Board level compatibility matching
Josh Boyer
jwboyer at linux.vnet.ibm.com
Fri Aug 1 22:06:32 EST 2008
On Fri, 01 Aug 2008 14:25:39 +1000
Benjamin Herrenschmidt <benh at kernel.crashing.org> wrote:
> About this whole generic board mumbo-jumbo: not happening. It's a pipe
> dream, it doesn't work, and it leads to the sort of mess we have in chrp
> where we end up having hacks to identify what exact sort of chrp we have
> and do things differently etc...
>
> NOT HAPPENING.
>
> Now, there are two approaches here that are possible:
>
> - Your board is really pretty much exactly the same as board XXX,
> except maybe you have a different flash size or such, and the support
> for board XXX can cope perfectly with it simply due to the device-tree
> the right information.
>
> If that happens to be the case, make your board compatible with board
> XXX. Make that entry -second- in your compatible list, because one day
> you'll figure out that there -is- indeed a difference and I don't want
> to see board XXX code start to grow code to recognise your other board
> and work around the difference. So at that stage, copy board XXX.c file
> and start over with your own board support that matches on your first
> compatible propery entry.
44x does this today for a small number of boards. The "issue", if
there really is one, is that there's no clear definition on what is
acceptable to be called "compatible". If _Linux_ platform support for
board FOO
>
> - Once you figure out that really, those 5 boards here -do- share 99%
> of the code... it's just that one need a workaround at the IRQ fixup
> level, maybe one needs a tweak on a GPIO at boot and one has an issue on
> reboot that needs to be whacked a bit differently ... well, make
> -library- code.
>
> I have no objection of having something like for each ppc_md field
> called X, having a utility file providing an mpc52xx_generic_X function.

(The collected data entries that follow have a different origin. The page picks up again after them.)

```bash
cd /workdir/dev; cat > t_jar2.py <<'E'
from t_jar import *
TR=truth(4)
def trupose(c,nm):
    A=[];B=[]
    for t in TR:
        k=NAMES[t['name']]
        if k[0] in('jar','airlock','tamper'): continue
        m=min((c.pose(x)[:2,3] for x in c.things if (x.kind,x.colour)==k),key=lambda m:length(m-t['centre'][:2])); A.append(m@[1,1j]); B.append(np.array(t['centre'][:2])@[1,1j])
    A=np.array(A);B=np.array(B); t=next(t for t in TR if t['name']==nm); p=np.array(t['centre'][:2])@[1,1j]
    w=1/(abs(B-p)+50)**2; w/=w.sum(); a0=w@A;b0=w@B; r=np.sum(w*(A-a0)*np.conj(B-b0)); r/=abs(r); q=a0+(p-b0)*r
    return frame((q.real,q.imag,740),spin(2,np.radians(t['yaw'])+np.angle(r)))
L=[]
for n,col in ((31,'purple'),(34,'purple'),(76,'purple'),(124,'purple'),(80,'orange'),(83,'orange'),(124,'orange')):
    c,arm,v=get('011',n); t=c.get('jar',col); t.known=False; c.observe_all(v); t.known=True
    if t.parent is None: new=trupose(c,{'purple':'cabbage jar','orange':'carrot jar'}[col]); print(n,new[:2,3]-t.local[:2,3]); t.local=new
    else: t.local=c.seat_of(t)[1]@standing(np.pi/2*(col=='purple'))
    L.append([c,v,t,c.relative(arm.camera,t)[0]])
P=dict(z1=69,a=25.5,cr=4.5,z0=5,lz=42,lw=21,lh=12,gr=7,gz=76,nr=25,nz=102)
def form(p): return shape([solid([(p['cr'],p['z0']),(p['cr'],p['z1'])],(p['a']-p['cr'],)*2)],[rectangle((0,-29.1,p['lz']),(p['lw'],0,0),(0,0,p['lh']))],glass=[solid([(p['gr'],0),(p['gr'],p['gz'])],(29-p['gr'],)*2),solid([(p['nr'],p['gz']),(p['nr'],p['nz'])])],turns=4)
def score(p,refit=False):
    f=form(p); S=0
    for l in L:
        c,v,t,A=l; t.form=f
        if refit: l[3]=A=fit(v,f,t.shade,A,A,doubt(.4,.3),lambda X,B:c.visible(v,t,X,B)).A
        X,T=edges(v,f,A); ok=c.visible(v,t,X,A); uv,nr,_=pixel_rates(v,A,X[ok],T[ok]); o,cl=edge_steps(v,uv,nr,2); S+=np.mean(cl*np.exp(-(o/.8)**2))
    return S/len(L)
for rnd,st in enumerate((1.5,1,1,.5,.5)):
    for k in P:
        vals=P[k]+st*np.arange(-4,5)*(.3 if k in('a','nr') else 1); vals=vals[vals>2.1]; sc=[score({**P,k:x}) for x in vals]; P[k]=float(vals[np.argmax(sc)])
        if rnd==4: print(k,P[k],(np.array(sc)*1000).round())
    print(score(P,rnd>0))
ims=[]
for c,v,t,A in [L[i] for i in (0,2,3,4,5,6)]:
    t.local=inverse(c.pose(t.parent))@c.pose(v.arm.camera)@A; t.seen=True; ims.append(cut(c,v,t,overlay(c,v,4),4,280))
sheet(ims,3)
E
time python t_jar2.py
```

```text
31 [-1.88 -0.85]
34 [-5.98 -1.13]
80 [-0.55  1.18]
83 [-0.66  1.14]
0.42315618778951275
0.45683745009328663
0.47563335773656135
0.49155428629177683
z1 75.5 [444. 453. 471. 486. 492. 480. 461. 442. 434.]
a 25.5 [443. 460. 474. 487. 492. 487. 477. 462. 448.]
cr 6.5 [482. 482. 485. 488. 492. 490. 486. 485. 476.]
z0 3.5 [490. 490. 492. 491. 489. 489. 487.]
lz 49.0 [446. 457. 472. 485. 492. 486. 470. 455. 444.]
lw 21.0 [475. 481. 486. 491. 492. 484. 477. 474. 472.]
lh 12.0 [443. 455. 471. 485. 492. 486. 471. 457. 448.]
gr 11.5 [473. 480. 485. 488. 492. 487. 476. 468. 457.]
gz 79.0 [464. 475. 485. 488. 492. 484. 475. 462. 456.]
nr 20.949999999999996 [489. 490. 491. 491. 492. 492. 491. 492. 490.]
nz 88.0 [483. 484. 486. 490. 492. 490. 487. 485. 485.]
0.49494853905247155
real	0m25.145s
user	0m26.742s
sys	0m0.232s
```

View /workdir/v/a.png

> Such a board could then basically have a small .c file whose ppc_md just
> use the generic functions for all except the ones that need to be
> hooked/wrapped/replaced/whatever.
This is sort of the part that sucks. Look at 44x. There are 10
board.c files there. There really only needs to be 3 or 4 (sam440ep,
warp, virtex, and "generic") because the board files are identical in
everything except name. By doing the library code approach, one still
has to create a board.c file for a new board and plug in the library
functions to ppc_md.
Alternatively, you could do the:
compatible = "specific-board", "similar-board"
approach that has been done for e.g. Bamboo and Yosemite. Again, the
issue is that is that OK? Is it OK for a board to claim compatibility
with another board when it might not have all the devices of that
board, or might have additional devices, etc. I was of the opinion
it is, and the device tree handles this just fine, as does the platform
code. But it can be confusing, hence the discussion here.